Masalah terbesar dari kebijakan ini justru terletak pada landasan hukumnya. Berdasarkan Undang-Undang Nomor 33 Tahun 2004 tentang Perimbangan Keuangan antara Pemerintah Pusat dan Daerah, hak daerah atas dana bagi hasil dan alokasi umum dijamin secara tegas.
Dengan demikian, keputusan menteri yang memangkas TKD—tanpa revisi undang-undang—dapat dikategorikan bertentangan dengan prinsip hierarki peraturan perundang-undangan.
Keputusan menteri, secara hukum tata negara, tidak memiliki kewenangan untuk mengubah substansi undang-undang.
Secara formil, kepala daerah memiliki legal standing untuk menggugat keputusan tersebut ke lembaga Peradilan yang berwenang yakni Mahkamah Agung yang berkompeten mengadili konflik hukum peraturan pemerintah terhadap undang-undang.

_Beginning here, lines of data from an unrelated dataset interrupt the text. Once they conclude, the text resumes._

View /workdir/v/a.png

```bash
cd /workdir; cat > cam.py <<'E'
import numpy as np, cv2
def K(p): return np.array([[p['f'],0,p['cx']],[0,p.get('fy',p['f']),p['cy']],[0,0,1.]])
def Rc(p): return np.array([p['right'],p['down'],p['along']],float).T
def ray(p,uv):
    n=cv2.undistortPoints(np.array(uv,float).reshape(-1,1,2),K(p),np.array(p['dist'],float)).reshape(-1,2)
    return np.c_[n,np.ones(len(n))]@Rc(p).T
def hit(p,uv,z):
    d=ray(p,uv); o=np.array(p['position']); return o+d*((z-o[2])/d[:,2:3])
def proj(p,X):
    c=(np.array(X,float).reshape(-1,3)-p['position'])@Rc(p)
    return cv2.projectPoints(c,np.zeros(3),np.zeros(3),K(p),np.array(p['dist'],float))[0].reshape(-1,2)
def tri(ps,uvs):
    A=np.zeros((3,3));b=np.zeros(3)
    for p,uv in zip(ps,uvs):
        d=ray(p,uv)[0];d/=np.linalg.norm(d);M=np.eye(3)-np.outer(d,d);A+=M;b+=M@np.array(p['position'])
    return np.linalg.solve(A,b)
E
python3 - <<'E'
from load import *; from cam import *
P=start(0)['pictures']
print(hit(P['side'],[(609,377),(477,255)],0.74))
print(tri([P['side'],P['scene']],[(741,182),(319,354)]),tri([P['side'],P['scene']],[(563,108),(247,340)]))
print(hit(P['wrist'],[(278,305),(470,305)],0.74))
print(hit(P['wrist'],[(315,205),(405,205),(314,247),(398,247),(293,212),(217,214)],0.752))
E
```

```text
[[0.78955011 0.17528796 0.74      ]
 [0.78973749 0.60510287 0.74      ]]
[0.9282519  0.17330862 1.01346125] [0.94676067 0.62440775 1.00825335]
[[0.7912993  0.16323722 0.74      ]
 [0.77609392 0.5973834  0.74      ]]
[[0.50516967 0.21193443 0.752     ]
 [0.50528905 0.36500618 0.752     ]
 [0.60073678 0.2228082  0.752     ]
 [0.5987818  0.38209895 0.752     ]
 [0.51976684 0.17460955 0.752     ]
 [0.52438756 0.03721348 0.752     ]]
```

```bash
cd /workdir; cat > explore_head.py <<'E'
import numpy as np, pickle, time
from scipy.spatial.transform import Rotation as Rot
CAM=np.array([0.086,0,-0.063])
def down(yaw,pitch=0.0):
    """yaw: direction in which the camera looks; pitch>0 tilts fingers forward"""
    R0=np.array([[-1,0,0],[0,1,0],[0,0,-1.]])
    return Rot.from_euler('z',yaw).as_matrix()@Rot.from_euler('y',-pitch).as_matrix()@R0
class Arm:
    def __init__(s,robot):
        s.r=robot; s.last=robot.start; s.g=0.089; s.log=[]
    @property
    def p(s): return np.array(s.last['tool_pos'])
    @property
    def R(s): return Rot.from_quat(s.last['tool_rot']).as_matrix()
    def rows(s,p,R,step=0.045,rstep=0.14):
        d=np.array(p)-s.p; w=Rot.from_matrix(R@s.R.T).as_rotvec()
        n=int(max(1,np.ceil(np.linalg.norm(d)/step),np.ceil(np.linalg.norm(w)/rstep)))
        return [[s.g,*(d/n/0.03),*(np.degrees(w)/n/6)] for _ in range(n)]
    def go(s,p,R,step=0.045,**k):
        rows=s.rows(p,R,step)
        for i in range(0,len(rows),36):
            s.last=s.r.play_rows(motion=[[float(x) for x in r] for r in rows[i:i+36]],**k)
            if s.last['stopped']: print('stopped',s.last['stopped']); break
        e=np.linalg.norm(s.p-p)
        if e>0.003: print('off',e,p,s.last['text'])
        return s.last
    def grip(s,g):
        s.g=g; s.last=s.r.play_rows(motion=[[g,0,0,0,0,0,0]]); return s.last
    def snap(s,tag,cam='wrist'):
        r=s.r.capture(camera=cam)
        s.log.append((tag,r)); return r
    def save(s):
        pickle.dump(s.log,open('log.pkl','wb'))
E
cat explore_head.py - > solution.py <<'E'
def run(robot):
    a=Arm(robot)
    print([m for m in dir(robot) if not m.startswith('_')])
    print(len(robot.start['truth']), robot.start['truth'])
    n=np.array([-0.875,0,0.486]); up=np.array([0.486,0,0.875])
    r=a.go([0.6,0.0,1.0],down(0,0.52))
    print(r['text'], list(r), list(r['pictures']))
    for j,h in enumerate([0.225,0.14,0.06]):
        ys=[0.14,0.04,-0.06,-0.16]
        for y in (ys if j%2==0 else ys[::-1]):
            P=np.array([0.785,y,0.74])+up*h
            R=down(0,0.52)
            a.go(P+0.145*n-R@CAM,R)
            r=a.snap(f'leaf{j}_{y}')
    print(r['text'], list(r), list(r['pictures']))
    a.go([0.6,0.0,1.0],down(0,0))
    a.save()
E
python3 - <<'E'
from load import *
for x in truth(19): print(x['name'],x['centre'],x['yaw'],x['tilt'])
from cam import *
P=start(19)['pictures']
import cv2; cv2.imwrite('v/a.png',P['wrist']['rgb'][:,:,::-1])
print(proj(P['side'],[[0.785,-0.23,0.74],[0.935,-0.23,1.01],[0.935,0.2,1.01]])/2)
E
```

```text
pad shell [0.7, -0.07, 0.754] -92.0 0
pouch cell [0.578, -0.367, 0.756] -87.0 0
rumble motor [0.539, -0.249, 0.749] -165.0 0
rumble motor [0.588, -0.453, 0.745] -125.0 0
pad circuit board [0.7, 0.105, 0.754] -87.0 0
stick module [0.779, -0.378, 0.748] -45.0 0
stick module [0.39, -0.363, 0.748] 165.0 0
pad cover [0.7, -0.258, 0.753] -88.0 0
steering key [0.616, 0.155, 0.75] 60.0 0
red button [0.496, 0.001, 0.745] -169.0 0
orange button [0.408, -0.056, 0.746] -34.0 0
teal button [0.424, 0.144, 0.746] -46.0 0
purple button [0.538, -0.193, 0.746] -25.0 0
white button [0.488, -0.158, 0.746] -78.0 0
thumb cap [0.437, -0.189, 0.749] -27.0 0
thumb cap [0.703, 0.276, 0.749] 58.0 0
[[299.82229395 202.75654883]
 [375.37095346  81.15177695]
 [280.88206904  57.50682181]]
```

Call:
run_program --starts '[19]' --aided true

Tetapi realitas politik menunjukkan dilema: siapa berani menggugat atasan tertinggi, Presiden Prabowo Subianto, secara terbuka?
—
Dilema Moral Kepala Daerah
Para kepala daerah kini berada di persimpangan. Menggugat berarti menantang arus kekuasaan dan mengambil risiko politik besar. Namun diam berarti membiarkan hak konstitusional daerah dikikis perlahan.
Otonomi daerah yang dulu diperjuangkan dengan semangat reformasi kini tampak memudar. Kepala daerah seolah kembali menjadi pelaksana kebijakan pusat, bukan lagi mitra sejajar dalam sistem pemerintahan desentralistik. Padahal, di pundak merekalah cita-cita pembangunan berbasis kewilayahan seharusnya tumbuh.
—
Kreativitas Fiskal: Solusi atau Sekadar Retorika?
Pemerintah mendorong daerah agar kreatif menggali Pendapatan Asli Daerah (PAD). Tapi bagaimana kreativitas itu bisa tumbuh, jika ruang kewenangan daerah terus menyempit akibat sentralisasi kebijakan?
Banyak potensi strategis—dari tambang hingga perikanan—masih dikendalikan pusat, sementara daerah hanya menerima bagian yang kecil.
Kemandirian fiskal bukan sekadar soal inovasi, tapi soal kepercayaan dan pembagian kewenangan yang adil. Tanpa itu, seruan “daerah harus kreatif” terdengar seperti ironi di tengah kebijakan yang justru mengekang mereka.